For gensim(1.0.1) doc2vec, I am trying to load google pre-trained word vectors instead of using Doc2Vec.build_vocab
wordVec_google = gensim.models.KeyedVectors.load_word2vec_format('GoogleNews-vectors-negative300.bin', binary=True)
model0 = Doc2Vec(size=300, alpha=0.05, min_alpha=0.05, window=8, min_count=5, workers=4, dm=0, hs=1)
model0.wv = wordVec_google
##some other code
model0.build_vocab(sentences=allEmails, max_vocab_size = 20000)
but this object model0 can not be further trained with "labeled Docs", and can't infer vectors for documents.
Anyone knows how to use doc2vec with google pretrained word vectors?
I tried this post: http://mccormickml.com/2016/04/12/googles-pretrained-word2vec-model-in-python/
but it does not work to load into gensim.models.Word2Vec object, perhaps it is a different gensim version.
The GoogleNews vectors are just raw vectors - not a full Word2Vec model.
Also, the gensim Doc2Vec class does not have general support for loading pretrained word-vectors.

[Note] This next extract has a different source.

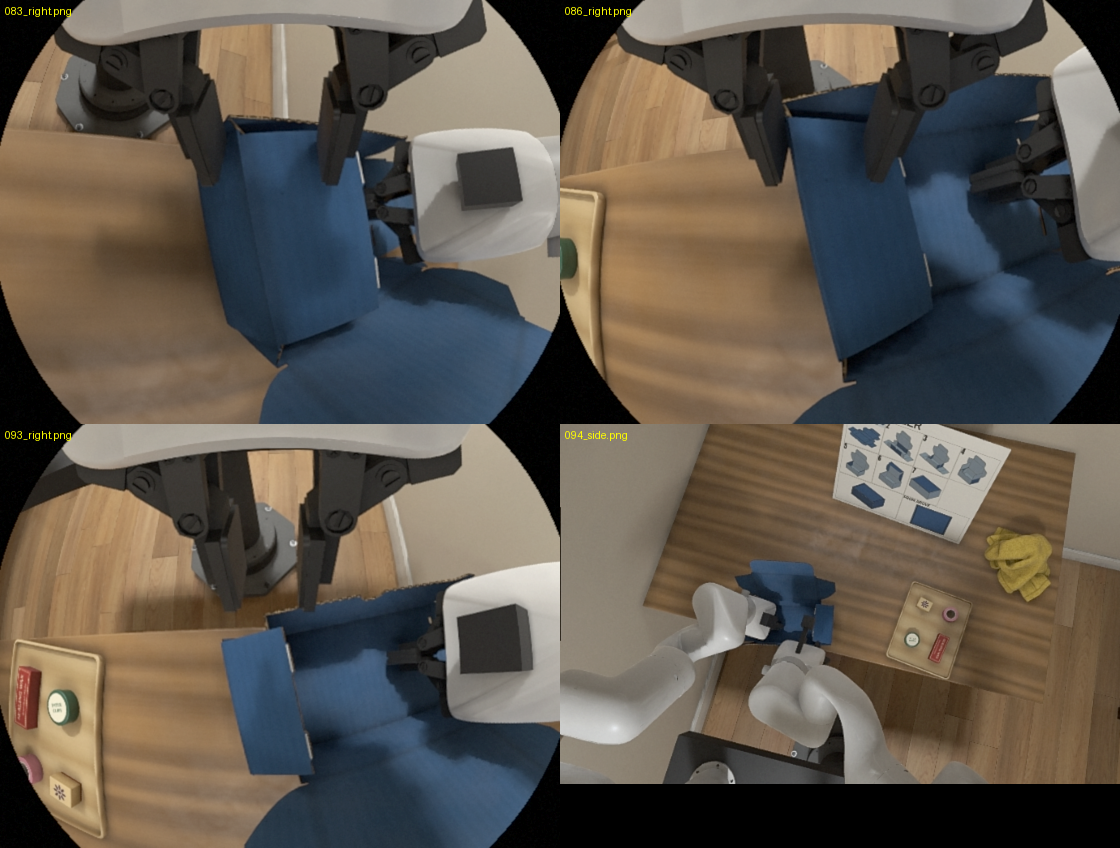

The Doc2Vec algorithm doesn't need pre-trained word-vectors – only some modes even use such vectors, and when they do, they're trained simultaneously as needed alongside the doc-vectors.
Specifically, the mode your code is using, dm=0, is the 'Paragraph Vectors' PV-DBOW mode, and does not use word-vectors at all. So even if there was a function to load them, they'd be loaded – then ignored during training and inference. (You would need to use PV-DM, 'dm=1', or add skip-gram word-training to PV-DBOW, dm=0, dbow_words=1, in order for such reused vectors to have any relevance to your training.)
Why do you think you want/need to use pre-trained vectors? (Especially, a set of 3 million word-vectors, from another kind of data, when a later step suggests you only care about a vocabulary of 20,000 words?)
If for some reason you feel sure you want to initialize Doc2Vec with wrod-vectors from elsewhere, and use a training mode where that would have some effect, you can look into the intersect_word2vec_format() method that gensim Doc2Vec inherits from Word2Vec.
That method specifically needs to be called after build_vocab() has already learned the corpus-specific vocabulary, and it only brings in the words from the outside source that are locally relevant. It's at best an advanced, experimental feature – see its source code, doc-comments, and discussion on the gensim list to understand its side-effects and limitations.